Empathy Fail: 'I Can Taste' Your Frustration, Says Biden on Purpose

May 11, 2022

Inflation statistics for April were released this morning, and they can't be what Democrats were hoping for. According to the Bureau of Labor Statistics, "The all items index increased 8.3 percent for the 12 months ending [in] April, a smaller increase than the 8.5-percent figure for the period ending in March." The slight decrease, due to a 2.7-percent decline in energy prices, has been rendered meaningless by spiking national average gas prices over the past 10 days, which reached a new record high today of $4.404 per gallon.

As midterm elections loom ever closer, persistently high inflation signals trouble for the party in power. Their situation is so desperate that President Biden went on defense yesterday, even before the numbers were released. "I know you've got to be frustrated," he said. "I know. I can taste it." Taste it? I guess that's better than smelling, but what does inflation taste like? "I think the flavor is Tutti Frutti," said FRC President Tony Perkins. "He's trying to portray empathy, but he doesn't get it," said Senate Budget Committee member Kevin Cramer (R-N.D.). "When you don't fill up your own tank with gas, and you don't actually go to the grocery store... you're not relating."

But it doesn't take a taste test to tell Americans are fed up with uncontrolled inflation. According to a Trafalgar Group poll conducted in late April, "lowering inflation and fixing the economy" is the top concern for 38.5 percent of voters, leading among nearly every age, racial, and political subdivision, including Democrats. Even a CNN poll found that 50 percent named the economy as their top concern. In that poll, fully two-thirds disapproved of Biden's handling of the economy, and 55 percent of respondents said, "Joe Biden's policies have worsened economic conditions in the country," compared to only 19 percent who said his polices have improved conditions.

In his speech yesterday, President Biden proved he can read polls, but applying them is something different. He insisted inflation was his "top domestic priority" and promised to talk about solutions, but he "was very short on specifics," as Perkins said. "He was blaming everybody else, as he always does," Cramer added. "It was Vladimir Putin's fault. It was his predecessor's fault. Now, it's 'MAGA Republicans'' fault. Yet he forgets... when he became president, inflation was 1.5 or 1.6 percent."
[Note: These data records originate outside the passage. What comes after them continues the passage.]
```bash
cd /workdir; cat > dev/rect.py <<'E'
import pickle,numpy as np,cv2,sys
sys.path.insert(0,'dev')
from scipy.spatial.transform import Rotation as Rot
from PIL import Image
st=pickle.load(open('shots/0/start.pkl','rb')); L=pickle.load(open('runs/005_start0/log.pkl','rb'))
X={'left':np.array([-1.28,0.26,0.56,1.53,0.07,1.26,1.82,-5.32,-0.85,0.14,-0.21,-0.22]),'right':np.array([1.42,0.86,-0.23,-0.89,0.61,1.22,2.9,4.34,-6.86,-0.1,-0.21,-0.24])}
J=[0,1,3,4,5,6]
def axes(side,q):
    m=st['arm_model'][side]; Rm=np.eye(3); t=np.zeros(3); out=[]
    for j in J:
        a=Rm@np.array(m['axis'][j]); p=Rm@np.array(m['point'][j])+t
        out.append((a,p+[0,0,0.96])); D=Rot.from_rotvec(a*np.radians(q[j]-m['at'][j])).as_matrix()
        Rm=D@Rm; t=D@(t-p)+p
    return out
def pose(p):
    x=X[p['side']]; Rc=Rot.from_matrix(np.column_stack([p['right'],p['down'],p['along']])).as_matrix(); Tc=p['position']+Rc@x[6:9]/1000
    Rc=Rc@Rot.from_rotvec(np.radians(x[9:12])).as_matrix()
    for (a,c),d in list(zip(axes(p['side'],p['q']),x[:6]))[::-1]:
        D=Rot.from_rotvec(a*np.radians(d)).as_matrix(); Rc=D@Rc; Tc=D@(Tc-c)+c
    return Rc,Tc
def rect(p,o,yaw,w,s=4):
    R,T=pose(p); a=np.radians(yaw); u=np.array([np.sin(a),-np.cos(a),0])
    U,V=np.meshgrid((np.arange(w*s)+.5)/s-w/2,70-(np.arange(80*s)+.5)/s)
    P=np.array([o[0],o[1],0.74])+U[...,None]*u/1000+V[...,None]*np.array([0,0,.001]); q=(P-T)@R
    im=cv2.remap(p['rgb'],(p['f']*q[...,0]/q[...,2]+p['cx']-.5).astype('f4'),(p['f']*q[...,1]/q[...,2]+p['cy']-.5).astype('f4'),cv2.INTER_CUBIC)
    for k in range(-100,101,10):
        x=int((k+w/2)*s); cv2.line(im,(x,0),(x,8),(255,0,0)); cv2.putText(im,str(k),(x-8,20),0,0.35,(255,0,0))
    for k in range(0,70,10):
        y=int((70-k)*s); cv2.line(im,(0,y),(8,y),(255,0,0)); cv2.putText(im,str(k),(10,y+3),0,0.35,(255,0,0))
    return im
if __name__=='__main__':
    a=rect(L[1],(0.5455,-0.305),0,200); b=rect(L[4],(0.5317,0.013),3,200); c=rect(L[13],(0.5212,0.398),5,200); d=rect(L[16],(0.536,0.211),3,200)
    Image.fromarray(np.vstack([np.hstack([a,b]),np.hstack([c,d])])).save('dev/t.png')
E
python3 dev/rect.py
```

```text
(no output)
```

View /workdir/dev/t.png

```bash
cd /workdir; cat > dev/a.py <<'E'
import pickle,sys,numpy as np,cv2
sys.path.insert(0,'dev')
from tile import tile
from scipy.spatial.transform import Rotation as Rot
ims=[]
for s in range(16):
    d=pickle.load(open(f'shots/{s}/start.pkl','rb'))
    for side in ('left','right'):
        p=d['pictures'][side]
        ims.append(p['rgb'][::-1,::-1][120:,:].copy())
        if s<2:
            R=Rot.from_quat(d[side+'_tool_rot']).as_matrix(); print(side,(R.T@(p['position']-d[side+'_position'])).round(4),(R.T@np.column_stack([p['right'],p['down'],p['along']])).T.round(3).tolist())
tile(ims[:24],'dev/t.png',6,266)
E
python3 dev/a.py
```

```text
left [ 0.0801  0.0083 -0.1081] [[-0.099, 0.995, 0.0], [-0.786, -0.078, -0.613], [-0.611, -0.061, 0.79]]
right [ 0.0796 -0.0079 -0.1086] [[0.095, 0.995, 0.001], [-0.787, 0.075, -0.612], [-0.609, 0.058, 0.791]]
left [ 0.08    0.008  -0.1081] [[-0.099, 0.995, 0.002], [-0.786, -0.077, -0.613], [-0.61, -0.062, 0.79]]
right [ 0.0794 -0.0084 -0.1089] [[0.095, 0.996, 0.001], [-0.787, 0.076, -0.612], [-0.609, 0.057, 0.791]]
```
Perkins suggested Biden is failing to fix the economy by interfering too much. "More government spending, higher taxes, and continued government regulation: how is that going to help supply and demand?" asked Perkins. "If you're in a position of government, you don't make anything. You just watch whatever other people make. It's really the private sector that drives the economy, but you can affect that by cutting regulations, cutting taxes so that people produce more. That's what brings the prices down." Cramer agreed that Biden has "got the supply, demand curves completely upside down." He "pushed through this $2 trillion giveaway program... which put fuel on the fire of inflation," while on the supply side he "squelches energy development."

On top of this, Cramer protested, Biden's "environmental policies run up straight against his economic policies." To reduce gas prices, "they want to push us all to electric vehicles," while slow-walking new drilling permits for cost-effective oil and gas. Biden signed a "$12,500 per electric vehicle" subsidy, said Cramer, but "he's shut down critical mineral mining" for their batteries. Cramer suggested administration officials "don't have a fundamental understanding of what motivates the private sector." When Jesus said, "do not let your left hand know what your right hand is doing" (Matthew 6:3), he was condemning charitable acts done to earn men's praise, not endorsing government policies that contradict each other.

Cramer said Biden hurts the economy by his signals, even when they don't result in policy. "Where he doesn't have regulatory authority, he sends messages.... He proposes regulations that will probably never become final," Cramer complained, sending "messages to the investment community... 'don't invest here.' The previous administration that he loves to blame -- they didn't have this problem."

Democrats have rolled out a new favorite term, "MAGA Republicans," but Cramer suggested that's "a term of endearment" to those who know what it means. "We'd love to go back to the Make America Great Again days, when inflation was 1.4 percent," he said. When "the cost of gasoline, the cost of food, the cost of everything was less, where people were making more money, where the middle class was growing, ... when the nation was secure, before Russia dared to invade its neighbor, ... and the southern border was actually managed." Instead of fixing "the economy, stupid," President Biden has chosen to play "pin the blame on the GOP," but voters aren't buying it.